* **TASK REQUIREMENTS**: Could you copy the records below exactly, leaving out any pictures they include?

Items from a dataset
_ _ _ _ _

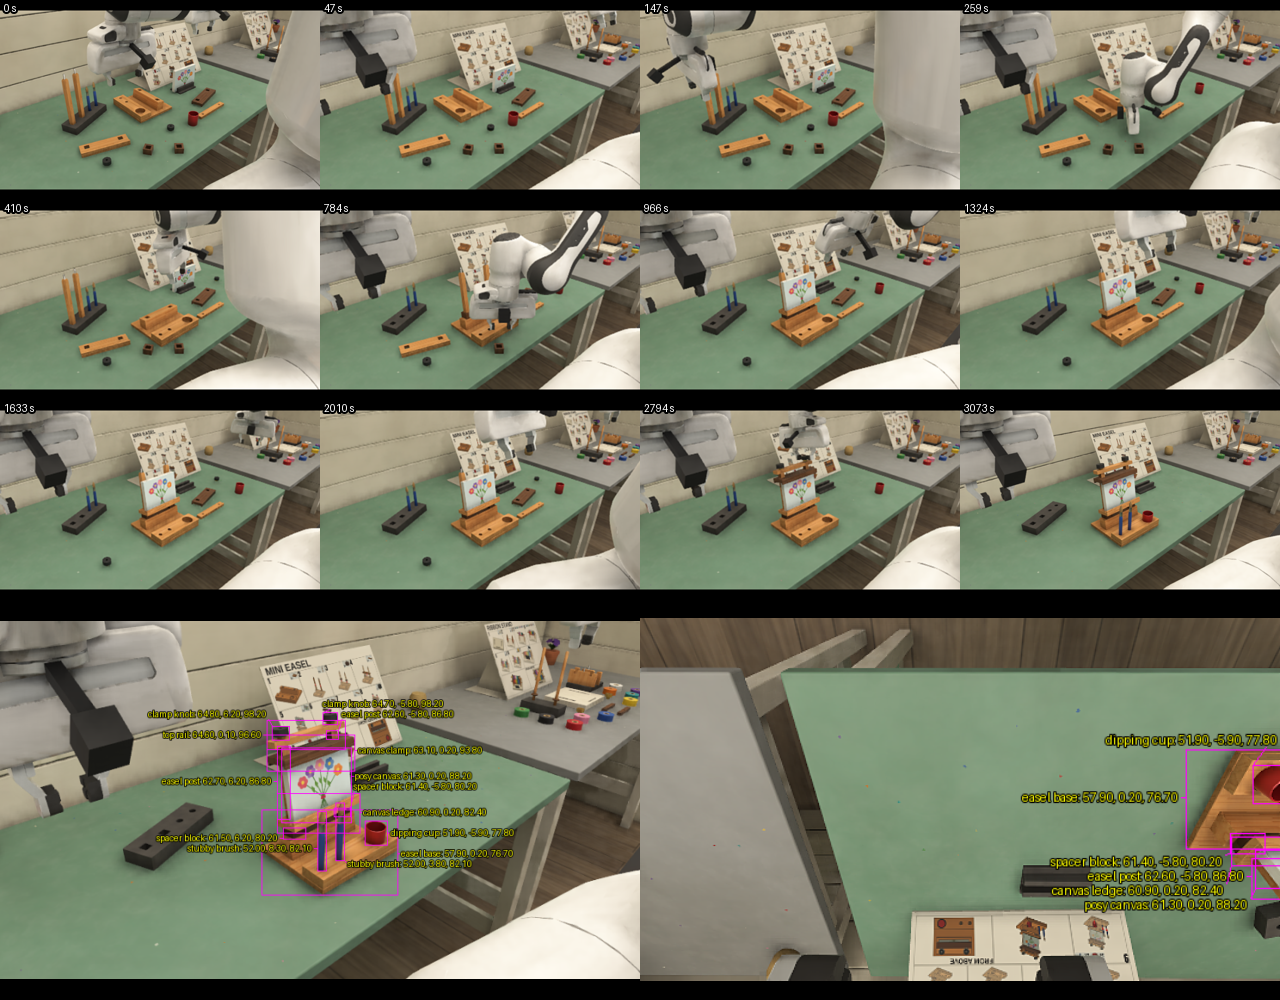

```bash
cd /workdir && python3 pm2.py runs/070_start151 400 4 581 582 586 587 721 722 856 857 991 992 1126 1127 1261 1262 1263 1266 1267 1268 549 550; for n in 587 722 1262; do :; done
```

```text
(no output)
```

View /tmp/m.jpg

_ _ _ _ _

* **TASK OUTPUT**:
```bash
cd /workdir && python3 pm2.py runs/070_start151 400 4 581 582 586 587 721 722 856 857 991 992 1126 1127 1261 1262 1263 1266 1267 1268 549 550; for n in 587 722 1262; do :; done
```

```text
(no output)
```

View /tmp/m.jpg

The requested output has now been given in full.